Brandon Lin, CIO of SPQ Asia Capital
Investment thesis: Lin said U.S.-listed Chinese company Momo Inc. had morphed from an online dating platform into a top social networking service. He described it a "a strong buy, a strong leader in a terrific industry, and an attractive valuation,” adding that live video was a game-changer.
One year on: The Momo trade would have lost money before a 15 percent rally of its ADRs on Tuesday, as the company forecast revenue that beat analyst estimates. The shares have gained 11 percent since last year’s conference. The SPQ fund began buying Momo shares in late 2016 and it was the fund’s top winning trade in 2017 as shares soared, said Gregoire Dechy, SPQ’s chief operating officer. The fund started to cut holdings from mid-July, believing Momo’s growth had started to slow with quickly rising expenses, making the stock fairly priced, he said. The fund has since sold all of its Momo shares.
Carson Block, chief investment officer of Muddy Waters
Investment thesis: Block tried a new strategy in shorting Hong Kong stocks last year. By telling media that he would announce a new target at Sohn Conference but not name it, Block triggered a flurry of speculation in the city’s equity market one day before the conference, causing selloffs in some mid- and small-cap stocks. Man Wah Holdings, the real short target which Block believed was a fraud, plunged 18 percent in two days.
One year on: Two days after being targeted, Man Wah published a statement denying Muddy Waters’ allegations and sent the shares up by record. It then conducted share buybacks to show management’s confidence. The stock recovered the losses soon and gained as much as 43 percent in the five months after the conference. They’ve since fallen, but are still up 18 percent from a year ago. Block declined to comment.
Dan David, CIO of FG Alpha Management
Investment thesis: The U.S. hedge fund said it was short-selling Hong Kong-listed Dali Foods Group Company Ltd., questioning the firm’s accounting. Shares of Dali Foods dropped 6.5 percent on that day.
One year on: It turned out to be another burnt short. A day after David’s call, Dali Foods rebounded after the company put out a statement saying the allegations were misleading. Riding on Hong Kong’s bull market, its shares rallied almost 40 percent in the past year. David didn’t reply to emails seeking comment.
Wan Yuet Wei, CIO of Wei Capital Management
Investment thesis: Wan said shares of Chinese automaker Great Wall Motor Co. had the potential to surge as much as 100 percent in a best case scenario and could rise 48 percent even in a base-case scenario. She said her call was based on a product upgrade from China’s largest SUV-maker.

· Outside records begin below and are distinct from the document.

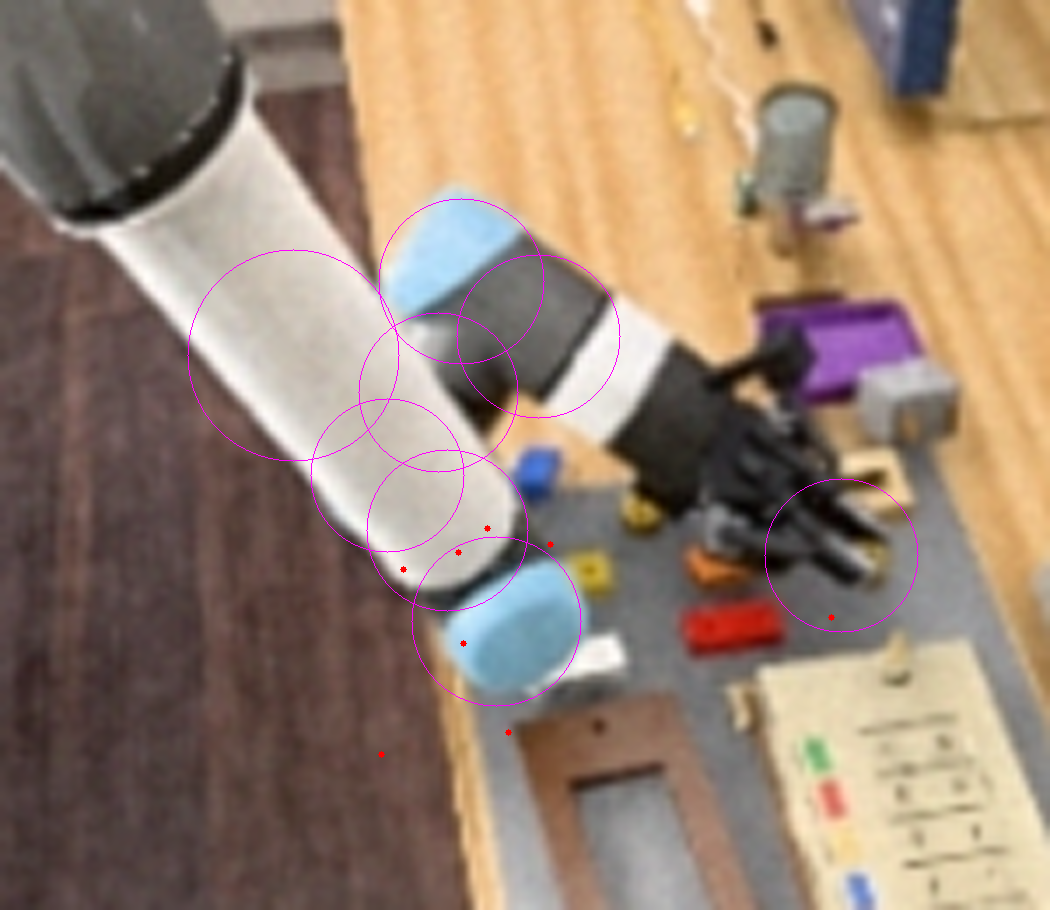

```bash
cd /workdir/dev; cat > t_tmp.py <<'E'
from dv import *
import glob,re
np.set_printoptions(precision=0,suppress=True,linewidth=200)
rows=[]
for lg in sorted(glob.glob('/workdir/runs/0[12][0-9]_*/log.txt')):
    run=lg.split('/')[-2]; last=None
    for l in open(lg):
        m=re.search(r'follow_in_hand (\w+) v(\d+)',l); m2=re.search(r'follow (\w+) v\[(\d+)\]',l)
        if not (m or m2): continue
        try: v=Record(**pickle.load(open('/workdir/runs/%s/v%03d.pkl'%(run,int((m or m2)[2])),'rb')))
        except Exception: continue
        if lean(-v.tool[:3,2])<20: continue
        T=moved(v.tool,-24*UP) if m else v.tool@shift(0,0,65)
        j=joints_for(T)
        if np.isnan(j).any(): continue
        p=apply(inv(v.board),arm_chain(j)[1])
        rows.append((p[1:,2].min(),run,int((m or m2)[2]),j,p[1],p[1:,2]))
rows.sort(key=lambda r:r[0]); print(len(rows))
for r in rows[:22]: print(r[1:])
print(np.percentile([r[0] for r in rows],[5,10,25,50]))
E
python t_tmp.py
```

One year on: Great Wall, a popular target of short-sellers in Hong Kong last year, has slumped almost 10 percent in the past year. The product upgrade was well received and drove strong performance initially, said Wan. That changed as it became evident that Great Wall was hanging on too long to old models that weren’t selling well, and China’s automakers lagged as trade pressure from the U.S. intensified, said Wan, adding that her fund has been trading the stock actively. She declined to say whether it continues to own the shares.
Eashwar Krishnan, managing partner of Tybourne Capital
Investment thesis: Rolls-Royce Holdings Plc.’s stock price might rise 85 percent by 2020 as the company boosted its share of a growing market for aircraft enginees, Krishnan said last year. It could double its market share in the next five to seven years, he added.
One year on: Rolls-Royce shares have declined about 2 percent in the past year after being hit by fears of cost overruns. The company has met or exceeded all business guidance and non-recurring expenses should be resolved by early 2019, said Krishnan. The costs don’t detract from its attractive growth in revenue, margins and cash flows for many years to come, he added. “We believe Rolls-Royce’s ability to generate cash is vastly under-estimated by the street,” he said. “Our estimates are significantly ahead of consensus and we continue to be shareholders.”